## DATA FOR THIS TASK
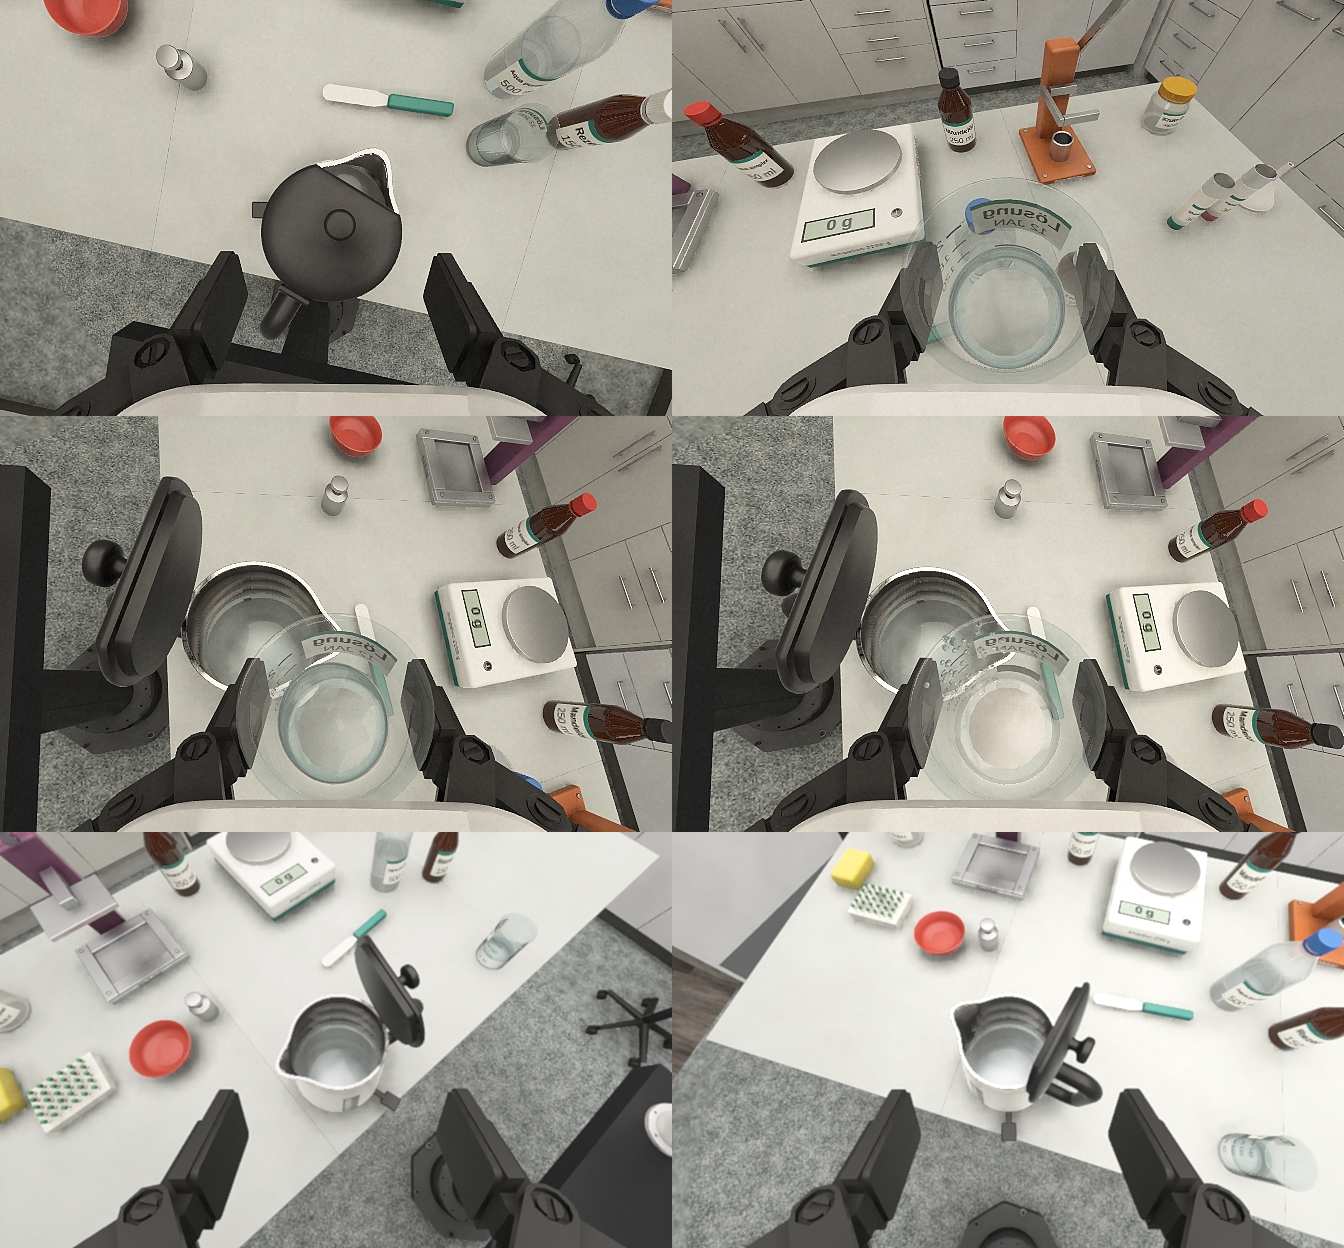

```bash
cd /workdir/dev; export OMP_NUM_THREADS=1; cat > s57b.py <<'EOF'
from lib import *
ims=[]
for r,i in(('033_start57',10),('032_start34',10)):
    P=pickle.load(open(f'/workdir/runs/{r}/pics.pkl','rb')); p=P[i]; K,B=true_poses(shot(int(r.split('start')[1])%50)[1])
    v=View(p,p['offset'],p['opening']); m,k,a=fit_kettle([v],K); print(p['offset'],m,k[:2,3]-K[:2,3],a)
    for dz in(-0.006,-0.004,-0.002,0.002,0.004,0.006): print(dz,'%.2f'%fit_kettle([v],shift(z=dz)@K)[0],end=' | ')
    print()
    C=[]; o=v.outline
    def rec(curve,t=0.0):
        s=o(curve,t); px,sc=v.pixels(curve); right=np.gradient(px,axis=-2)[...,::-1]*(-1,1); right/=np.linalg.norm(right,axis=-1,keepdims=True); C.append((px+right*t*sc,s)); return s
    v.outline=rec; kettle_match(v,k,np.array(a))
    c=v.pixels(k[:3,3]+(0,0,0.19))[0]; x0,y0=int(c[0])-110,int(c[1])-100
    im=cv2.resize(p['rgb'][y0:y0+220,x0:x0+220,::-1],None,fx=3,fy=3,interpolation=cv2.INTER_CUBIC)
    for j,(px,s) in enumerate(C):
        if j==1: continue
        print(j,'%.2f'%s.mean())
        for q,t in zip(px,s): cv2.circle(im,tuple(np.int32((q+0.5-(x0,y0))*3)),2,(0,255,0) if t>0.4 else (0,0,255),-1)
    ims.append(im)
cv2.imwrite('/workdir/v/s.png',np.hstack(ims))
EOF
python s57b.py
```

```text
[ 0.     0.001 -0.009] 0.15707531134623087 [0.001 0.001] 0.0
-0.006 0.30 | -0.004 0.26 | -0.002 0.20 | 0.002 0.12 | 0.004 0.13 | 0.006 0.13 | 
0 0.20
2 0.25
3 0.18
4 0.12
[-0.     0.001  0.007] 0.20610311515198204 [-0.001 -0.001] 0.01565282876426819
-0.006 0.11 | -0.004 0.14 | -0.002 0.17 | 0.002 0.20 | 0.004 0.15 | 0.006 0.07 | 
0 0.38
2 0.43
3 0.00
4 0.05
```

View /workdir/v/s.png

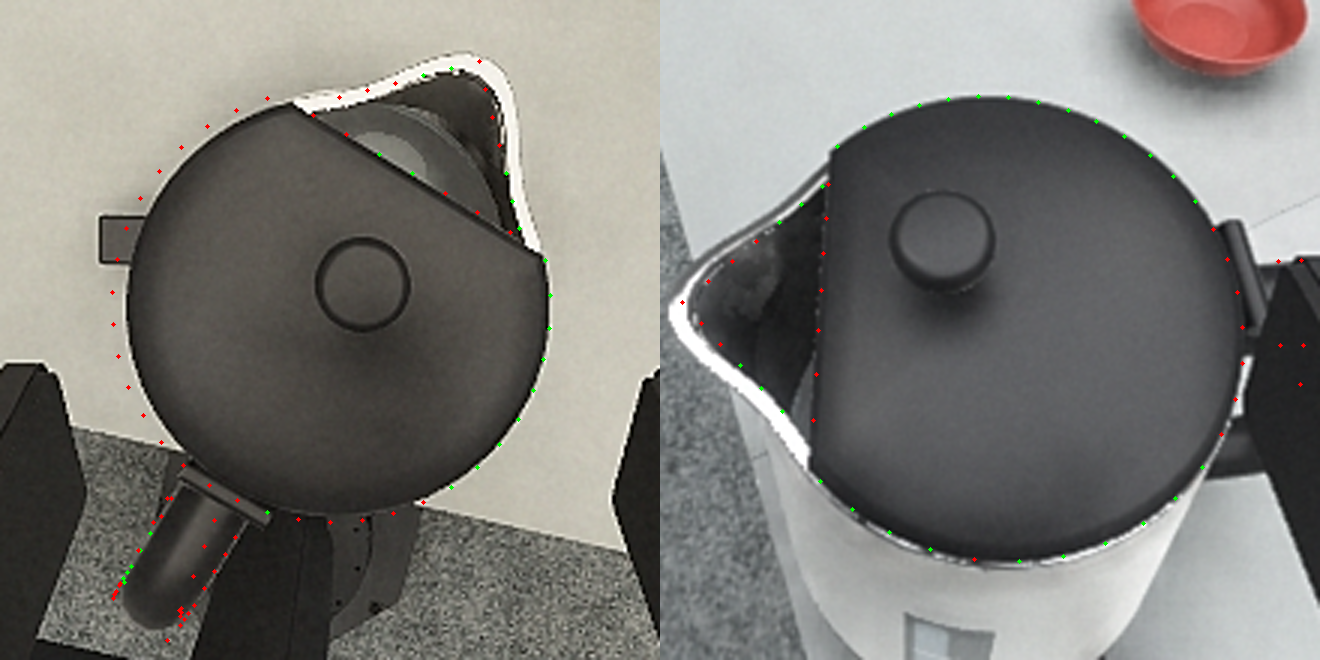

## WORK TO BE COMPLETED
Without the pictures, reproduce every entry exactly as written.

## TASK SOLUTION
```bash
cd /workdir/dev; export OMP_NUM_THREADS=1; cat > s57b.py <<'EOF'
from lib import *
ims=[]
for r,i in(('033_start57',10),('032_start34',10)):
    P=pickle.load(open(f'/workdir/runs/{r}/pics.pkl','rb')); p=P[i]; K,B=true_poses(shot(int(r.split('start')[1])%50)[1])
    v=View(p,p['offset'],p['opening']); m,k,a=fit_kettle([v],K); print(p['offset'],m,k[:2,3]-K[:2,3],a)
    for dz in(-0.006,-0.004,-0.002,0.002,0.004,0.006): print(dz,'%.2f'%fit_kettle([v],shift(z=dz)@K)[0],end=' | ')
    print()
    C=[]; o=v.outline
    def rec(curve,t=0.0):
        s=o(curve,t); px,sc=v.pixels(curve); right=np.gradient(px,axis=-2)[...,::-1]*(-1,1); right/=np.linalg.norm(right,axis=-1,keepdims=True); C.append((px+right*t*sc,s)); return s
    v.outline=rec; kettle_match(v,k,np.array(a))
    c=v.pixels(k[:3,3]+(0,0,0.19))[0]; x0,y0=int(c[0])-110,int(c[1])-100
    im=cv2.resize(p['rgb'][y0:y0+220,x0:x0+220,::-1],None,fx=3,fy=3,interpolation=cv2.INTER_CUBIC)
    for j,(px,s) in enumerate(C):
        if j==1: continue
        print(j,'%.2f'%s.mean())
        for q,t in zip(px,s): cv2.circle(im,tuple(np.int32((q+0.5-(x0,y0))*3)),2,(0,255,0) if t>0.4 else (0,0,255),-1)
    ims.append(im)
cv2.imwrite('/workdir/v/s.png',np.hstack(ims))
EOF
python s57b.py
```

```text
[ 0.     0.001 -0.009] 0.15707531134623087 [0.001 0.001] 0.0
-0.006 0.30 | -0.004 0.26 | -0.002 0.20 | 0.002 0.12 | 0.004 0.13 | 0.006 0.13 | 
0 0.20
2 0.25
3 0.18
4 0.12
[-0.     0.001  0.007] 0.20610311515198204 [-0.001 -0.001] 0.01565282876426819
-0.006 0.11 | -0.004 0.14 | -0.002 0.17 | 0.002 0.20 | 0.004 0.15 | 0.006 0.07 | 
0 0.38
2 0.43
3 0.00
4 0.05
```

View /workdir/v/s.png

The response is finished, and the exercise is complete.